Der Oberste Gerichtshof hat am 18.September 1985 durch den Senatspräsidenten des Obersten Gerichtshofes Dr. Faseth als Vorsitzenden und durch die Hofräte des Obersten Gerichtshofes Dr. Walenta, Dr. Horak, Dr. Lachner und Dr. Massauer als weitere Richter in Gegenwart des Richteramtsanwärters Dr. Hardegg als Schriftführerin in der Strafsache gegen Martin A wegen des Vergehens des Imstichlassens eines Verletzten nach § 94 Abs. 1 StGB und einer anderen strafbaren Handlung über die Nichtigkeitsbeschwerde des Angeklagten gegen das Urteil des Landesgerichtes Graz als Jugendschöffengericht vom 15.Juni 1985, GZ 3 a Vr 534/84-29; nach öffentlicher Verhandlung in Anwesenheit des Vertreters des Generalprokurators, Generalanwalt Dr. Bassler, der Vertreterin des Jugendamtes Voitsberg, Ursula Eggert und des Verteidigers Dr. Gnesda, jedoch in Abwesenheit des Angeklagten zu Recht erkannt:

Spruch

Der Nichtigkeitsbeschwerde wird Folge gegeben, das angefochtene Urteil aufgehoben und gemäß § 288 Abs. 2 Z 3 StPO in der Sache selbst erkannt:

Martin A wird von der weiteren Anklage, er habe es am 17. Jänner 1984 in Köflach vorsätzlich unterlassen, Gustav B, dessen Verletzung am Körper (§ 83 StGB) er durch Versetzen mehrerer Faustschläge verursacht hatte, die erforderliche Hilfe zu leisten, indem er sich vom Tatort entfernte und um den Genannten nicht kümmerte und er habe hiedurch das Vergehen des Imstichlassens eines Verletzten nach § 94 Abs. 1 StGB begangen, gemäß § 259 Z 3 StPO freigesprochen.
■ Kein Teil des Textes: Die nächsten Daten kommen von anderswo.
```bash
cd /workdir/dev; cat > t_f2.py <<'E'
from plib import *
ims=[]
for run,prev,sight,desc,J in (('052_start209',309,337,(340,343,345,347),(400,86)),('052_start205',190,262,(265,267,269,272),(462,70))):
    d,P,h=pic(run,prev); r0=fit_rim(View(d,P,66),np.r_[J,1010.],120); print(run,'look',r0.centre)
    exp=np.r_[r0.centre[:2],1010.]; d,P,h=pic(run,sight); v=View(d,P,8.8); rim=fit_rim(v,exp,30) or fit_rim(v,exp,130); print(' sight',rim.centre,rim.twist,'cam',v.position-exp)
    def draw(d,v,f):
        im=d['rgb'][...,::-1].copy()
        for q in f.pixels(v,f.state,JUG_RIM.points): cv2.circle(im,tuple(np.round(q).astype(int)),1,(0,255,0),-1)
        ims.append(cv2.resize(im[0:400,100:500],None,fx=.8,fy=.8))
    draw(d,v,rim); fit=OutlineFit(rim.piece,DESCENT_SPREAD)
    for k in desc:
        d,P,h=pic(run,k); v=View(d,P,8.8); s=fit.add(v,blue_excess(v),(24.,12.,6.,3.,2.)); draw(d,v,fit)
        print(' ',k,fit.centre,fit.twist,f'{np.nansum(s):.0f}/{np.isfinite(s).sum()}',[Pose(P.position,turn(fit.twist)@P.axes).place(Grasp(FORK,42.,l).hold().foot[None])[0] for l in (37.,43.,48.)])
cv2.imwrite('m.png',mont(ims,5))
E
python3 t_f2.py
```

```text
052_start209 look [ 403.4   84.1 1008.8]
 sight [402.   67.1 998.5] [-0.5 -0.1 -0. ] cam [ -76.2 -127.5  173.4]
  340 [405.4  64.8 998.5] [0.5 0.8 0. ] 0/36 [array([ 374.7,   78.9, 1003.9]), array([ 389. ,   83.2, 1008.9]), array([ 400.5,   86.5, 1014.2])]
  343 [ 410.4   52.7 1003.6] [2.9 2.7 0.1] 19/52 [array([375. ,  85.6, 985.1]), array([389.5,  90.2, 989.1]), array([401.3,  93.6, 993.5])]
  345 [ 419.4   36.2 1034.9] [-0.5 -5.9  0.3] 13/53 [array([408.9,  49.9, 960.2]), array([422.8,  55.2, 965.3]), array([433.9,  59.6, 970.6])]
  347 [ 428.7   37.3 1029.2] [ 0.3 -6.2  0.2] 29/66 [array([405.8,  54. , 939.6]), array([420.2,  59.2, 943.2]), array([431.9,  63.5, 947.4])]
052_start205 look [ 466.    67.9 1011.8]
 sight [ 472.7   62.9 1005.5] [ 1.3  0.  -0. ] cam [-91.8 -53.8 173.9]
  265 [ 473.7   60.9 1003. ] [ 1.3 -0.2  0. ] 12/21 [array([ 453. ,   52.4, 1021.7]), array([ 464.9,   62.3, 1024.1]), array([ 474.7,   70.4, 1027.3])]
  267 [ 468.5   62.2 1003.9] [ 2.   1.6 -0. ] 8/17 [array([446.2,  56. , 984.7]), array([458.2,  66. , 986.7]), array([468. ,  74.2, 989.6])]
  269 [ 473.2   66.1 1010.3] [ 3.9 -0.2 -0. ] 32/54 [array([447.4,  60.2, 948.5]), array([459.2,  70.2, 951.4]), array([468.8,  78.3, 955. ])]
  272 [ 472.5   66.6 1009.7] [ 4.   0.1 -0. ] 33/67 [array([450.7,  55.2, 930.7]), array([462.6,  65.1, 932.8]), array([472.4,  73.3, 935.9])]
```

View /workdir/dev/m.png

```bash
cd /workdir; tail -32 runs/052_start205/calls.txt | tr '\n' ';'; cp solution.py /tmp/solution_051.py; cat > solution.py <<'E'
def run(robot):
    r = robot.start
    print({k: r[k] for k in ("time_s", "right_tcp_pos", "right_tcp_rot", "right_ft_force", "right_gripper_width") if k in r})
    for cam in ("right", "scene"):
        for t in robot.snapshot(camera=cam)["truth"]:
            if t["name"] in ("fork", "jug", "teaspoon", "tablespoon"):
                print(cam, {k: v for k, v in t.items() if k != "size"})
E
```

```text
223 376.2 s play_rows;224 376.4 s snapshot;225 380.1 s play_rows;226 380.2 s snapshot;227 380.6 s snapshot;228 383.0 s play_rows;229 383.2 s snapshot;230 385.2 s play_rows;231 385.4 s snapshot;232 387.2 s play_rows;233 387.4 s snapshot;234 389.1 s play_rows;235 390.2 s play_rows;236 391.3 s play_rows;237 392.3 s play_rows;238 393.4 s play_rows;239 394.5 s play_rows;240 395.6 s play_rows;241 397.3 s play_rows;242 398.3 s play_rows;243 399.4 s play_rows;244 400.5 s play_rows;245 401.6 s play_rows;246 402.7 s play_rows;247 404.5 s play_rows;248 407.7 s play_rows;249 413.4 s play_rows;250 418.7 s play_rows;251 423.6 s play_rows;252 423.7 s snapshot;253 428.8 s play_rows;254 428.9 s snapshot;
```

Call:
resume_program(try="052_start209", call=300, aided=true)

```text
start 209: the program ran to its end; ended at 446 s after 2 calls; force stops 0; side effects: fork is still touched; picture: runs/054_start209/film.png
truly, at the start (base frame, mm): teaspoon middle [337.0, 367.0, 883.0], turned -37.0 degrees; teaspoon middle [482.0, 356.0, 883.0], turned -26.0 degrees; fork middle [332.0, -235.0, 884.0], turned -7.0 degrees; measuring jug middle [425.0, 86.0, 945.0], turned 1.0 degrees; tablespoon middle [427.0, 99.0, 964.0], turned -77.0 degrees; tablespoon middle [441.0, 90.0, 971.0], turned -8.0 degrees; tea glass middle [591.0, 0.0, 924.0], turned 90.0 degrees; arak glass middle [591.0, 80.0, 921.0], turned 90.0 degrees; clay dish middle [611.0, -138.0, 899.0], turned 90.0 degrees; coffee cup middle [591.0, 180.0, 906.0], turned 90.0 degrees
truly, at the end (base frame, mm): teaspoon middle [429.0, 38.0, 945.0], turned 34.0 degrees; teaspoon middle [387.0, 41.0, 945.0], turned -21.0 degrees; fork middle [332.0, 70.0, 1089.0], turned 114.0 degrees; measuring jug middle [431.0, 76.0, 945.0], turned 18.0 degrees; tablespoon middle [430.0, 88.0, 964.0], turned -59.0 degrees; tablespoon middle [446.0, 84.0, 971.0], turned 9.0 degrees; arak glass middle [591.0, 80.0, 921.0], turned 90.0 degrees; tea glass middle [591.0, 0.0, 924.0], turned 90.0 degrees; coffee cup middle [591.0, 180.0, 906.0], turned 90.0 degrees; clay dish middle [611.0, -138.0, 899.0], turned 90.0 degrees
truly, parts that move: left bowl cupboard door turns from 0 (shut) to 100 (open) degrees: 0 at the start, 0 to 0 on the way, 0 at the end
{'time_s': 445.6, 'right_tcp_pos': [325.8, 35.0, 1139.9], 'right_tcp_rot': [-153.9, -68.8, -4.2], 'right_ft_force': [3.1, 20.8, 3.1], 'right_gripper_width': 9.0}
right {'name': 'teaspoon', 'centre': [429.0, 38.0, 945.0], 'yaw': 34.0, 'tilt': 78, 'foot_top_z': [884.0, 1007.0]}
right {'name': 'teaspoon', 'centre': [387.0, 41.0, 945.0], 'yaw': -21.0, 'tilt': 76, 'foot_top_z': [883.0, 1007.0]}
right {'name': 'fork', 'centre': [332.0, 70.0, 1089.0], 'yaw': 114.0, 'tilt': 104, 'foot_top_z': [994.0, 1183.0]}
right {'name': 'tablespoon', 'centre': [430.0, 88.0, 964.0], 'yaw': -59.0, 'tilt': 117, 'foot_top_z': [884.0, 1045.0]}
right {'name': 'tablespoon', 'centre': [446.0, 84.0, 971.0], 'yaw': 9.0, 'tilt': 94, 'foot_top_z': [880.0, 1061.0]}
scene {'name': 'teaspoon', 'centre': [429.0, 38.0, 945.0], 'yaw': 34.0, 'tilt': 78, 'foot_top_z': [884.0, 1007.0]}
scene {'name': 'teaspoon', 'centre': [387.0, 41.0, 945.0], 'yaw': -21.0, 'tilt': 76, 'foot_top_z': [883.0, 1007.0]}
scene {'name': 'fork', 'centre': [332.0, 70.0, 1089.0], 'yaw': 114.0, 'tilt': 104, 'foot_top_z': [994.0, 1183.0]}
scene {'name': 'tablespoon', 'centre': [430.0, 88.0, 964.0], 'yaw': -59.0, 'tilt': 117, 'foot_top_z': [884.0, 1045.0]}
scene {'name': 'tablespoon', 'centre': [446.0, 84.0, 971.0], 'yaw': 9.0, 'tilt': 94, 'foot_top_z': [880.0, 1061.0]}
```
Gemäß § 13 Abs. 1 JGG 1961 wird der Ausspruch und die Vollstreckung der über ihn wegen des (laut Urteil vom 25. September 1984, ON 15, verbleibenden Schuldspruchs wegen des) Vergehens der Körperverletzung nach § 83 Abs. 1 StGB zu verhängenden Strafe für eine Probezeit von 3 (drei) Jahren vorläufig aufgeschoben.

Gemäß § 390 a StPO fallen dem Angeklagten auch die Kosten des Rechtsmittelverfahrens zur Last.

Text

Gründe:

Mit dem angefochtenen Urteil wurde der am 11.Dezember 1967 geborene Martin A, der im ersten Rechtsgang rechtskräftig des Vergehens der Körperverletzung nach § 83 Abs. 1 StGB schuldig erkannt worden war (ON 15), im zweiten Rechtsgang auch des Vergehens des Imstichlassens eines Verletzten nach § 94 Abs. 1 StGB schuldig erkannt.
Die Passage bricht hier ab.